VigiBase growth was accelerating before the current pandemic. Can you give a little more background on why?

For many years, the number of countries participating in the WHO programme was low, but that has changed, and we now have 148 full programme members sharing reports to VigiBase. In particular, growth among lower- and middle-income countries – many of whom have large populations has been strong. During that time, we have seen a corresponding growth in awareness of the importance of pharmacovigilance for patient safety. We also see in the legislative and regulatory frameworks of more countries a move to strengthen the reporting culture. The methods of sharing reports have also improved greatly over years, and the investments UMC has made in developing tools and processes – not to mention pharmacovigilance training and capacity building – are really paying off in terms of volume and quality of data.

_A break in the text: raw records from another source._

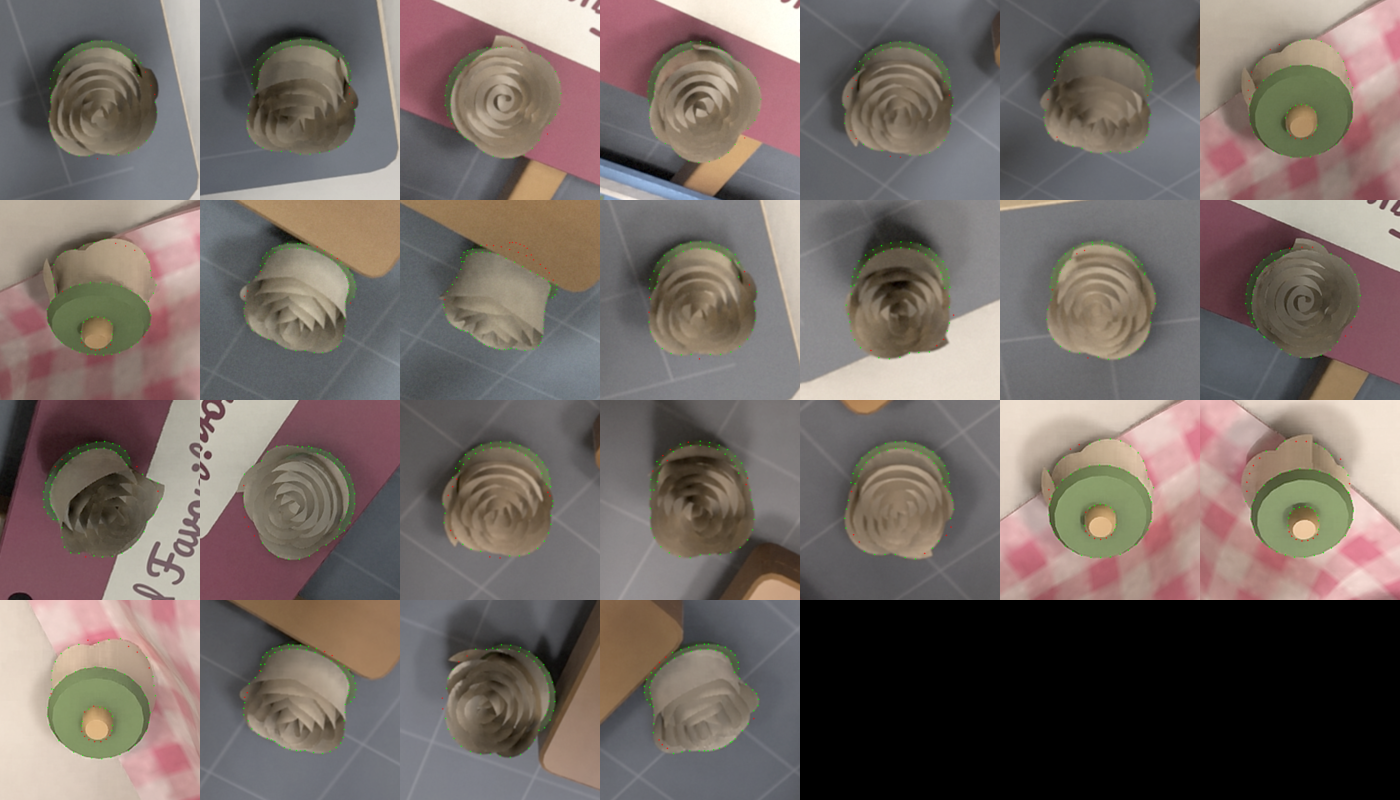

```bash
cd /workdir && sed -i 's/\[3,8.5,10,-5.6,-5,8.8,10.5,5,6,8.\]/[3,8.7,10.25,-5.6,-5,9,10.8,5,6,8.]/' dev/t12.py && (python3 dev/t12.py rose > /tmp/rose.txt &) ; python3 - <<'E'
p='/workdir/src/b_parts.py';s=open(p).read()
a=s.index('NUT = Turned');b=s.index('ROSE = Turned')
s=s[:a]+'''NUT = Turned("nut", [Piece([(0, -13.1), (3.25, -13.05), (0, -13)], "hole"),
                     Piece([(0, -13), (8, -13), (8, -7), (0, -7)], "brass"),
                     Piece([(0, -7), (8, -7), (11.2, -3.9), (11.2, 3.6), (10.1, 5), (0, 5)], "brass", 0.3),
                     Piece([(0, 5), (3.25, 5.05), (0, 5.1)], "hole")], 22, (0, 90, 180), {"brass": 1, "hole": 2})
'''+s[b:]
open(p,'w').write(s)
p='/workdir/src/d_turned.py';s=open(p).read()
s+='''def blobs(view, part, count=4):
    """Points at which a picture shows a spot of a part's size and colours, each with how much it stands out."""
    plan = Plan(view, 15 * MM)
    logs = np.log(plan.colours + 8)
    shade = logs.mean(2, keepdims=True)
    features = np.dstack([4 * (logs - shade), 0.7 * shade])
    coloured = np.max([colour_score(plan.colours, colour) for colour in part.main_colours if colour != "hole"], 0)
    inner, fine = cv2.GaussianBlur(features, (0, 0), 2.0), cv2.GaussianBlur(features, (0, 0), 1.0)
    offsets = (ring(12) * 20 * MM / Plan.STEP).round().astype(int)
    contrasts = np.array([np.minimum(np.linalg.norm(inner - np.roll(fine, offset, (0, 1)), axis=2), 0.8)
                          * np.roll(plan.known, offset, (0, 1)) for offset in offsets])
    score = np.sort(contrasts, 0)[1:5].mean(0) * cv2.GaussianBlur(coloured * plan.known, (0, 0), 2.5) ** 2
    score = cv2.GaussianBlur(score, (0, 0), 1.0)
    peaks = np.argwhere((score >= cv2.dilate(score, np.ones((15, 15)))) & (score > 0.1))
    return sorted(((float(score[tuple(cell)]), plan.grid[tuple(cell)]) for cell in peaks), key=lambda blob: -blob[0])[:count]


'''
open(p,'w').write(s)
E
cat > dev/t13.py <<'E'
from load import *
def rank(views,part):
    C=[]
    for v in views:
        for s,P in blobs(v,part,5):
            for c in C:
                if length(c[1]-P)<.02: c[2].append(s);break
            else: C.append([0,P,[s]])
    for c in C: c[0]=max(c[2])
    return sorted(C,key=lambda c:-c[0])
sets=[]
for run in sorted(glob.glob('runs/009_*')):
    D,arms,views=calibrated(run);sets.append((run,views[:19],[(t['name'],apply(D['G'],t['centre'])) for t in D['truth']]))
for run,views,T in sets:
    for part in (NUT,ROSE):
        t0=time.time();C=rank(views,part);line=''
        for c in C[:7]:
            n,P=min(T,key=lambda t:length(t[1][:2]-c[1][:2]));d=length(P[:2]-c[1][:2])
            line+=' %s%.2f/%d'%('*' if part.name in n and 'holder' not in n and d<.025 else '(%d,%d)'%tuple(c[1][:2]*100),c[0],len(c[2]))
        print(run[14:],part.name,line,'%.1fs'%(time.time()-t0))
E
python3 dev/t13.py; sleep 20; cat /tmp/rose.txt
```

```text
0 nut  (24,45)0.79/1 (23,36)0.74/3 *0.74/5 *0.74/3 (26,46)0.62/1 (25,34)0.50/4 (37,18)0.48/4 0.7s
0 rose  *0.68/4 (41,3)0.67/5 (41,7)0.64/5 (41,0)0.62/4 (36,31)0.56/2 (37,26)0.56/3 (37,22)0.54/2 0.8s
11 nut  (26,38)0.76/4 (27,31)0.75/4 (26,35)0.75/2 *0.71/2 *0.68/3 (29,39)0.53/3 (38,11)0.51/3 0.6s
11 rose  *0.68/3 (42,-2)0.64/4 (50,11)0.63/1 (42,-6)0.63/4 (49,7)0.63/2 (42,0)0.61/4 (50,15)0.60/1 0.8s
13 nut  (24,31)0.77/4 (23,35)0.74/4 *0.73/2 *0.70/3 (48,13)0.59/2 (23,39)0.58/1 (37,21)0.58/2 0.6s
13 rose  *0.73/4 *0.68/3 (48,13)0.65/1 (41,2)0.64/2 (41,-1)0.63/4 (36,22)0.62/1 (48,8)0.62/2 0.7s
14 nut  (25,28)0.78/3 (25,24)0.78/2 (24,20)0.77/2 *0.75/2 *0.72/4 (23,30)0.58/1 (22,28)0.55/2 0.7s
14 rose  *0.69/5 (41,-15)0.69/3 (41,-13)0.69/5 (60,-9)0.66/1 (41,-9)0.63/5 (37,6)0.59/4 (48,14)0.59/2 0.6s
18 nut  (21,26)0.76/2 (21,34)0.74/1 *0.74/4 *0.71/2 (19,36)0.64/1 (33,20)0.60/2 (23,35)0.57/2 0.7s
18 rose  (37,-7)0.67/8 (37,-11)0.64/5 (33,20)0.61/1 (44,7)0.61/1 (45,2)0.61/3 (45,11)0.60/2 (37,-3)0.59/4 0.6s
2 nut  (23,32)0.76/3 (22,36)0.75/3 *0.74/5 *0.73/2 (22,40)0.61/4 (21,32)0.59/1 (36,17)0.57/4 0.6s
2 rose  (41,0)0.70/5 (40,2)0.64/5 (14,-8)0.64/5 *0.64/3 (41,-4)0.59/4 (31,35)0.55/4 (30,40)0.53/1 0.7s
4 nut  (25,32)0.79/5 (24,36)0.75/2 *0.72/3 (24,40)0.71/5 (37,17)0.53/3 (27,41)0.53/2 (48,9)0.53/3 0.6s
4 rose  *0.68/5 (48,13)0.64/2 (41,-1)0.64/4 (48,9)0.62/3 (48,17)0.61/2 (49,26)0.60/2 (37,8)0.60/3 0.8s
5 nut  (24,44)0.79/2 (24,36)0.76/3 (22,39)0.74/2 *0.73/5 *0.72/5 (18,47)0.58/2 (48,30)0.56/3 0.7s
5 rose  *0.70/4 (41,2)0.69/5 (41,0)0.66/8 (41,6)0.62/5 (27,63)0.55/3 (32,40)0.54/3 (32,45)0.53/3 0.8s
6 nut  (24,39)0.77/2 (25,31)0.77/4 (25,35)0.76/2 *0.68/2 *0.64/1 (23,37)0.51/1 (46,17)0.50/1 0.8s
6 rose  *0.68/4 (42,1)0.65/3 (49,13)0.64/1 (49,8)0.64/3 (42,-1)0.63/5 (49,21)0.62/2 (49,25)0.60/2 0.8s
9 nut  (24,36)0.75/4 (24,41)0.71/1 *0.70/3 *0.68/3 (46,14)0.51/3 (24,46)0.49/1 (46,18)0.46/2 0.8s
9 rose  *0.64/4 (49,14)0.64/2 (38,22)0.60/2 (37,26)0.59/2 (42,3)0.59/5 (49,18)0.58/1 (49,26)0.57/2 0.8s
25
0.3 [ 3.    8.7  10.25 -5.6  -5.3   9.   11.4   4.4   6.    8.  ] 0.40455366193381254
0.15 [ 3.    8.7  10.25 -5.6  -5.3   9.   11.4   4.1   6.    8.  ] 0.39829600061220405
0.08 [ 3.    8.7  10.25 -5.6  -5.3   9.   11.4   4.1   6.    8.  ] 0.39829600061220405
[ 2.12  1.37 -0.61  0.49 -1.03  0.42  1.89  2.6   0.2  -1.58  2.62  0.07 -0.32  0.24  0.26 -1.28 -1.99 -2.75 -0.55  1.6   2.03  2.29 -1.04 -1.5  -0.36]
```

Is there a danger of getting too much data too quickly?

If some national agencies are finding it difficult to cope with the current avalanche of data, I would suggest they should be looking to tools like VigiLyze to improve their quantitative analytic abilities. It’s also very important to remember that these quantitative signal detection methodologies are still only used to develop hypotheses. Any suspected signals must then be investigated with in-depth assessments of case data, scientific literature, and other data sources.

There has been a surge in reports of adverse drug reactions related to COVID-19 vaccines. Should we be worried?

No, quite the contrary. Because this is the biggest mass vaccination programme in history, it makes sense that there would be a large number of reports anyway. But also, because these are new vaccines and they are so important to stopping the pandemic, health authorities at national and international level have been actively encouraging reporting. The amount of data we are receiving, and the timeliness with which we receive it, means that safety monitoring can be carried out at unprecedented scale and speed. In fact, what we are seeing is the safety monitoring systems working extremely well. This gives us a way to monitor rare events that could not be found in clinical trials.

As bad as the pandemic has been, it has at least created unprecedented collaboration between national regulators and national immunisation programmes, especially in lower- and middle-income countries. So, I believe what we are seeing is not a sign of the danger of these new products, but a sign of confidence. It says to me that we have more data about the real-world safety of these products than any other medicinal product before.